Bentuk kelembagaan dalam subak dapat dilihat dari hubungan kerja pertanian yang terjadi di dalam subak. Dikemukakan oleh Rachmat dan Muslim
2011 kelembagaan hubungan kerja pertanian merupakan institusi yang sudah mengakar di masyarakat petani, terutama pada usahatani padi. Subak sebagai
suatu kelembagaan juga tidak lepas dari hubungan kerja pertanian. Terdapat beberapa hubungan kerja pertanian yang sering dijumpai di subak, meliputi sistem
tolong-menolong, sistem bawon, sistem upah, sistem sewa, dan sistem sakap. Sistem tolong-menolong di subak merupakan kegiatan antara petani dengan
petani lainnya dalam melakukan suatu kegiatan di subak. Sistem tolong-menolong lebih cenderung pada sistem kekeluargaan. Timbal balik dari hubungan tolong-
menolong ini tidak bersifat kekeluargaan atau tidak menentu. Tolong-menolong antar petani biasanya dilakukan dalam kegiatan mencabut dan menanam bibit,
membersihkan gulma, dan membantu memanen. Sistem bawon merupakan kegiatan bagi hasil dari proses panen antara
tenaga panen dengan petani. Bawon berasal dari bahasa Jawa Nomina kata benda yang berarti pembagian upah memanen padi berdasarkan banyak
sedikitnya padi yang dipotong KBBI, 2012. Tenaga panen sistem bawon tidak dibayar dengan uang, namun dibayar menggunakan hasil panen itu sendiri.

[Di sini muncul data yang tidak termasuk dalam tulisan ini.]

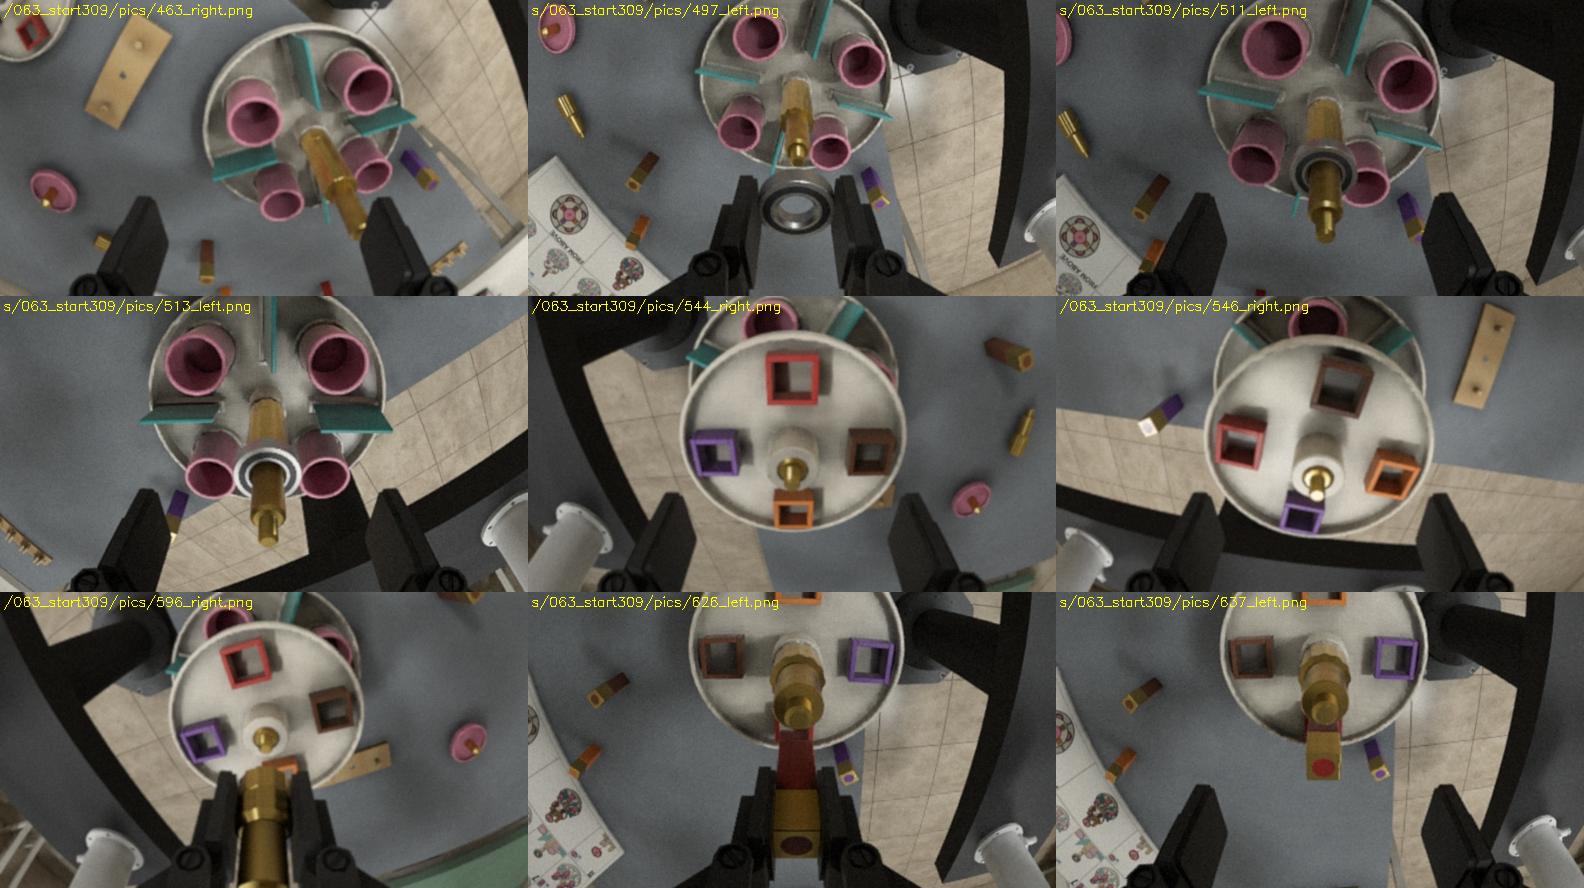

Sistem upah merupakan hubungan antara petani dengan pekerja upahan yang dipekerjakan dalam membantu tugas petani. Tenaga upahan ini bekerja
sesuai perintah dari petani yang mempekerjakannya. Upah yang didapat oleh
tenaga upahan tergantung kesepakatan antara kedua belah pihak. Biasanya tenaga upahan ini diminta melakukan kegiatan-kegiatan seperti memanen, mencabut
gulma, memperbaiki fasilitas irigasi, dan lain sebagainya. Sistem sewa merupakan kegiatan petani yang melakukan kegiatan
penyewaan dalam kegiatan usahatani. Penyewaan ini dapat berupa petani yang menyewa lahan lain yang akan dia garap sendiri. Penyewaan lahan ini biasanya
dilakukan oleh petani yang ingin memperluas lahan garapannya. Selain menyewa lahan, petani juga biasanya melakukan penyewaan untuk alsinta seperti traktor.

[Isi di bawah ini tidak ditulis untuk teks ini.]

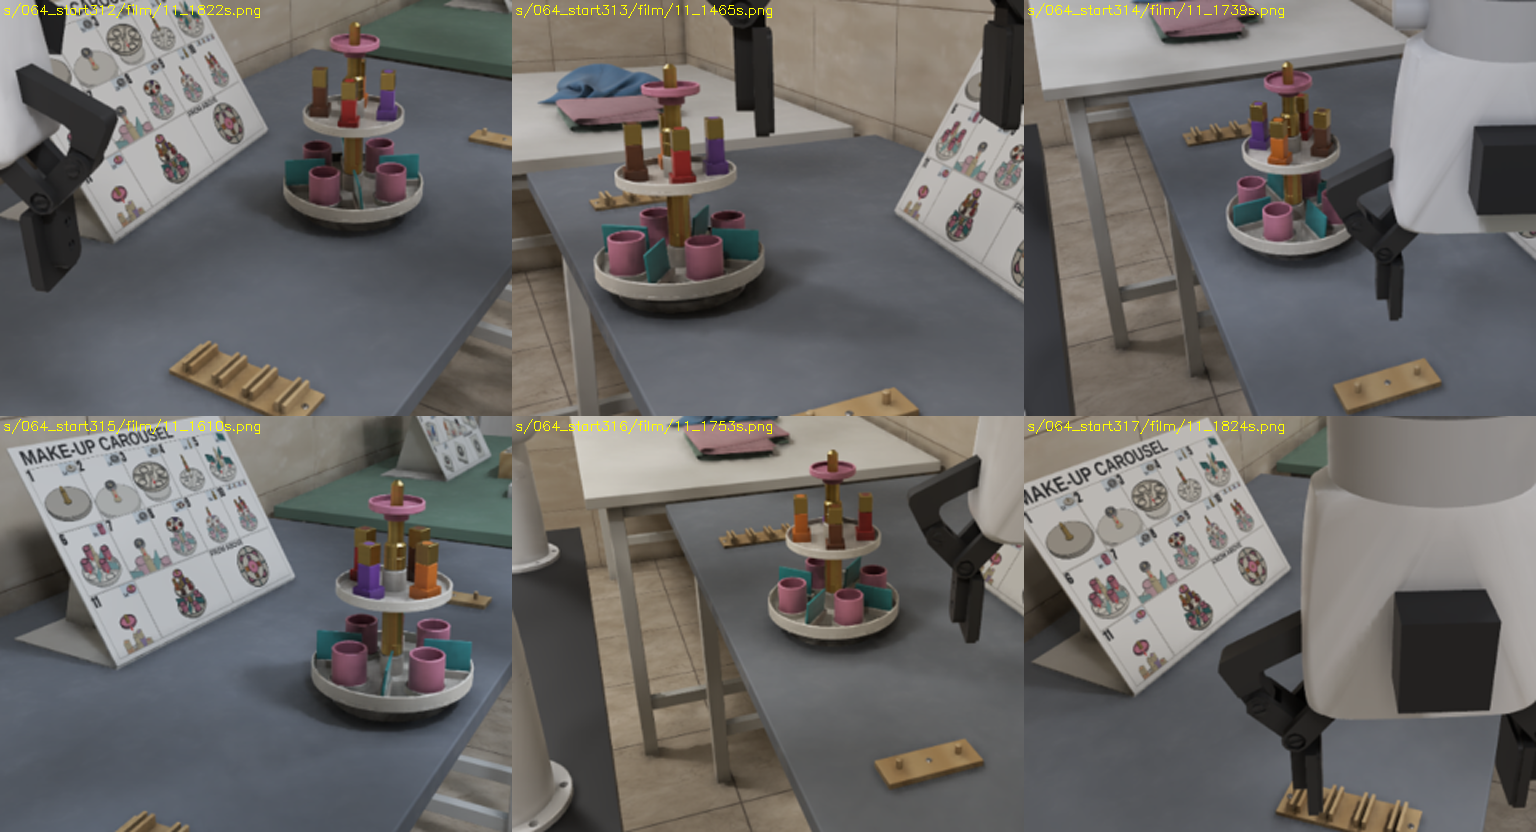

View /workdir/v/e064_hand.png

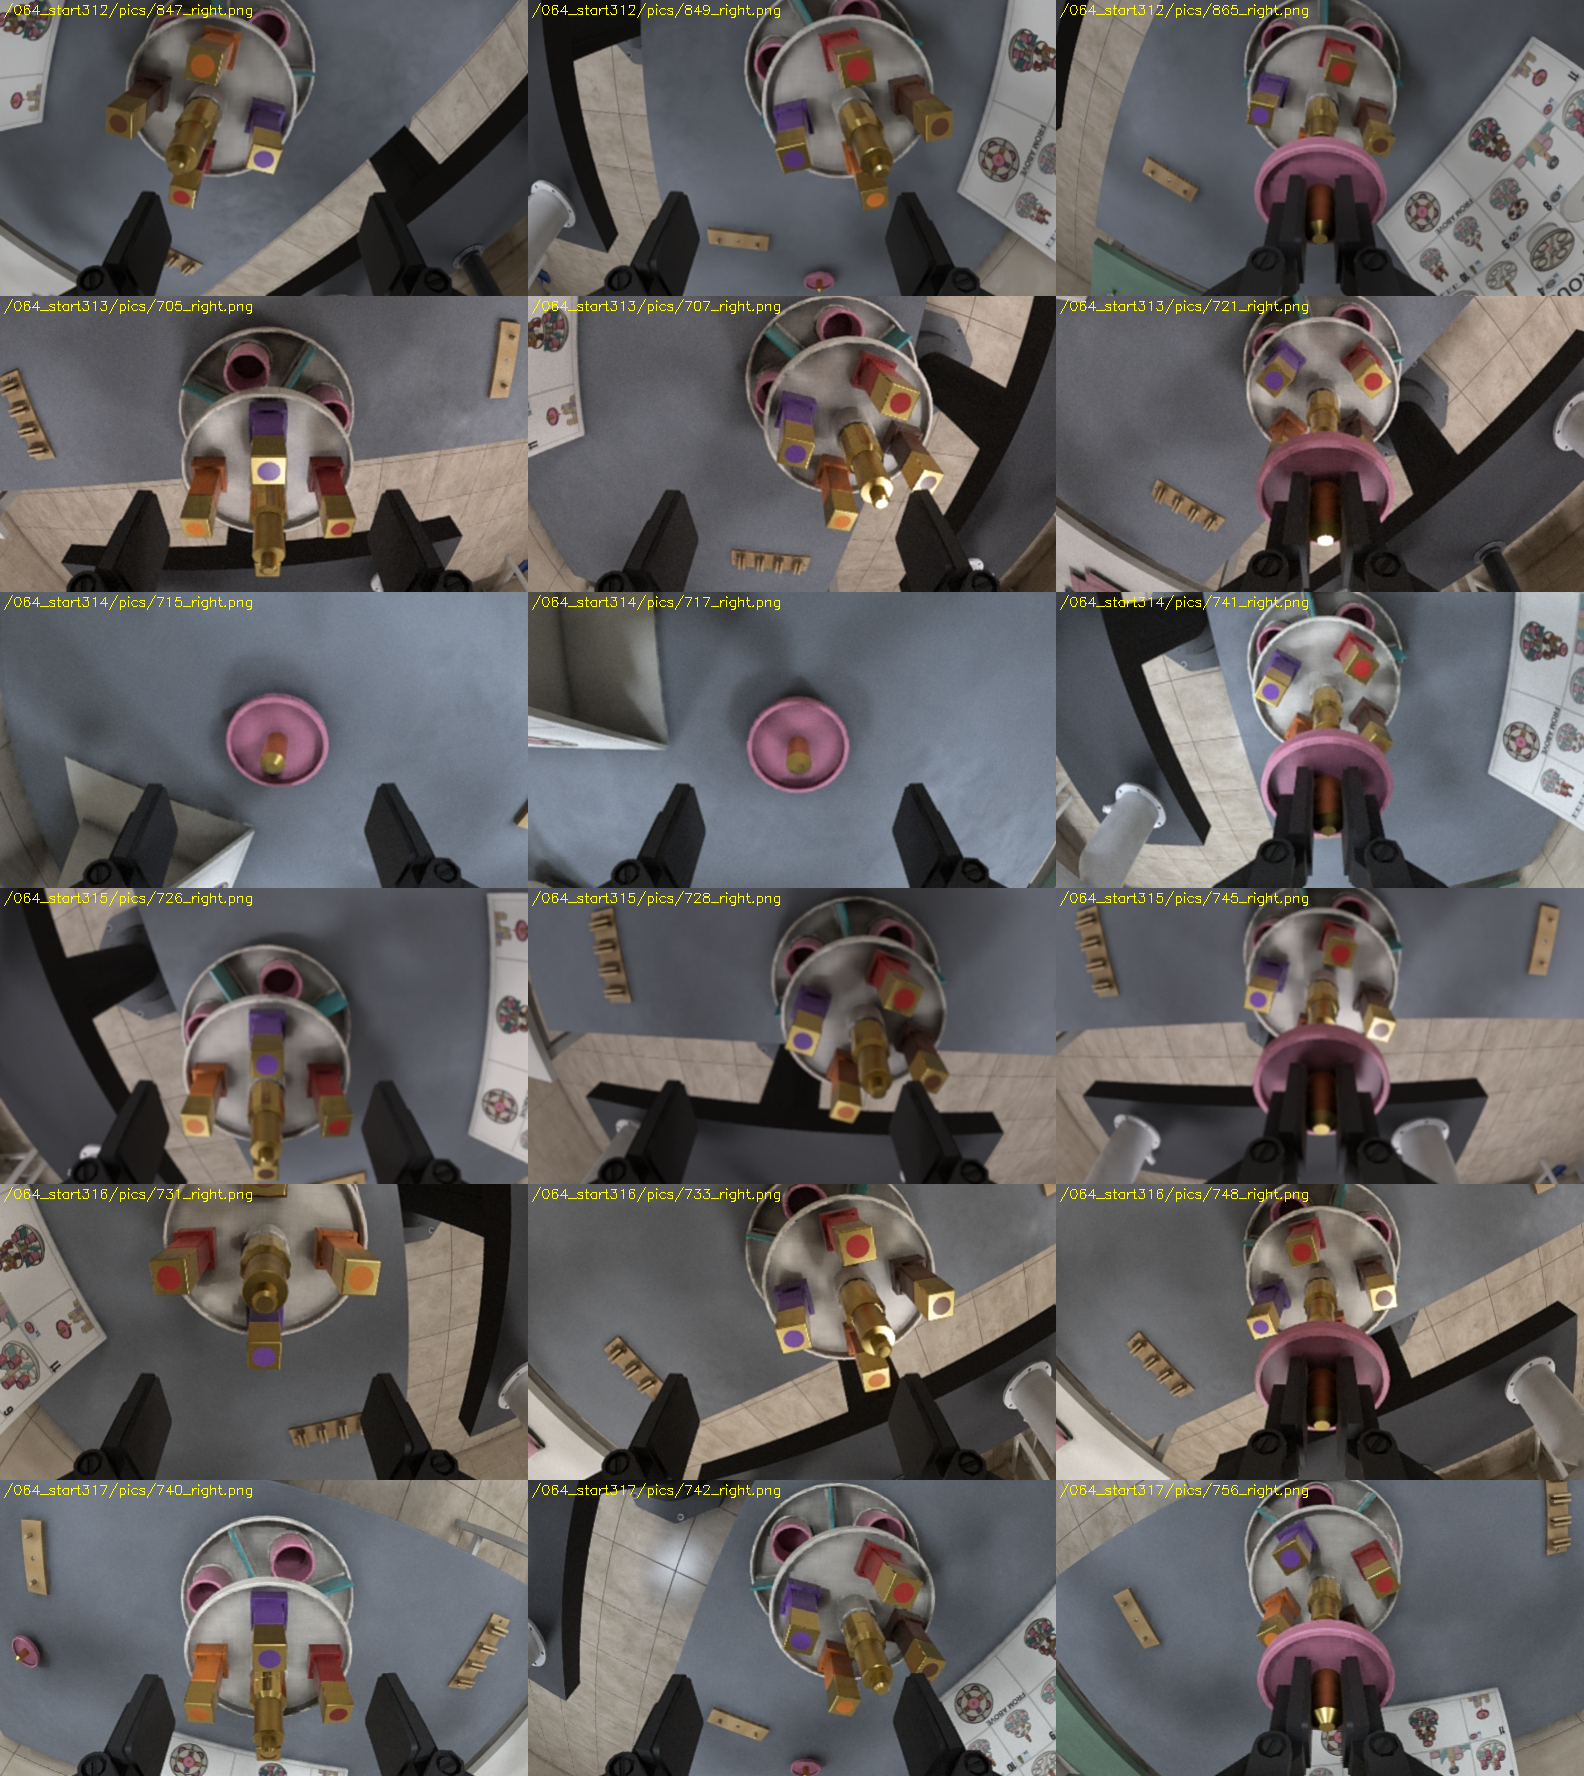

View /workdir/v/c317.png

Hubungan penyewa dan pelaku yang menyewakan merupakan hubungan timbal balik yang saling menguntungkan.
Sistem sakap merupakan hubungan antara pemilik lahan dengan petani penyakap dengan pembagian hasil tertentu, sesuai kesepakatan. Sistem ini mampu
menjembatani kebutuhan pemilik lahan terhadap tenaga kerja untuk mengelola lahannya dan kebutuhan terhadap lahan garapan dari kelompok petani yang tidak
memiliki lahan landless. Hubungan kerja pertanian di subak menjadi hubungan timbal balik yang saling menguntungkan.

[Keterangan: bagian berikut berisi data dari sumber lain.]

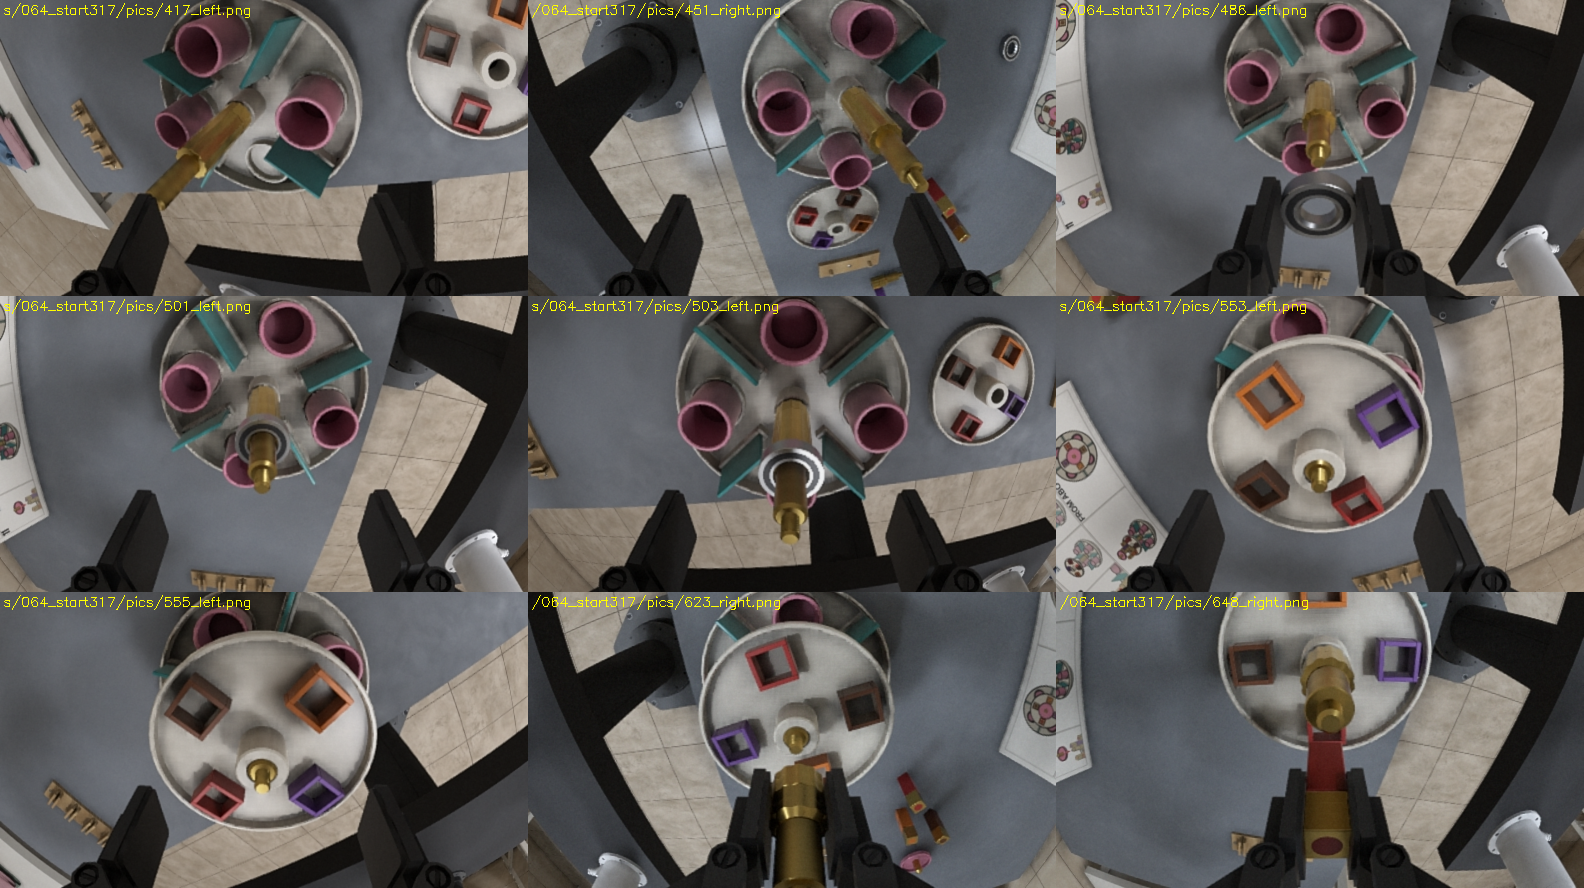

Melaksanakan kegiata ritual di subak merupakan aktivitas yang telah melembaga di subak. Ritual keagamaan merupakan aktivitas yang sulit dipisahkan
pada setiap kegiatan-kegiatan di subak. Ritual keagamaan merupakan penerapan konsep Tri Hita Karana, yang diharapkan menciptakan hubungan harmonis antara
Tuhan sebagai pencipta dan manusia sebagi ciptaan-Nya.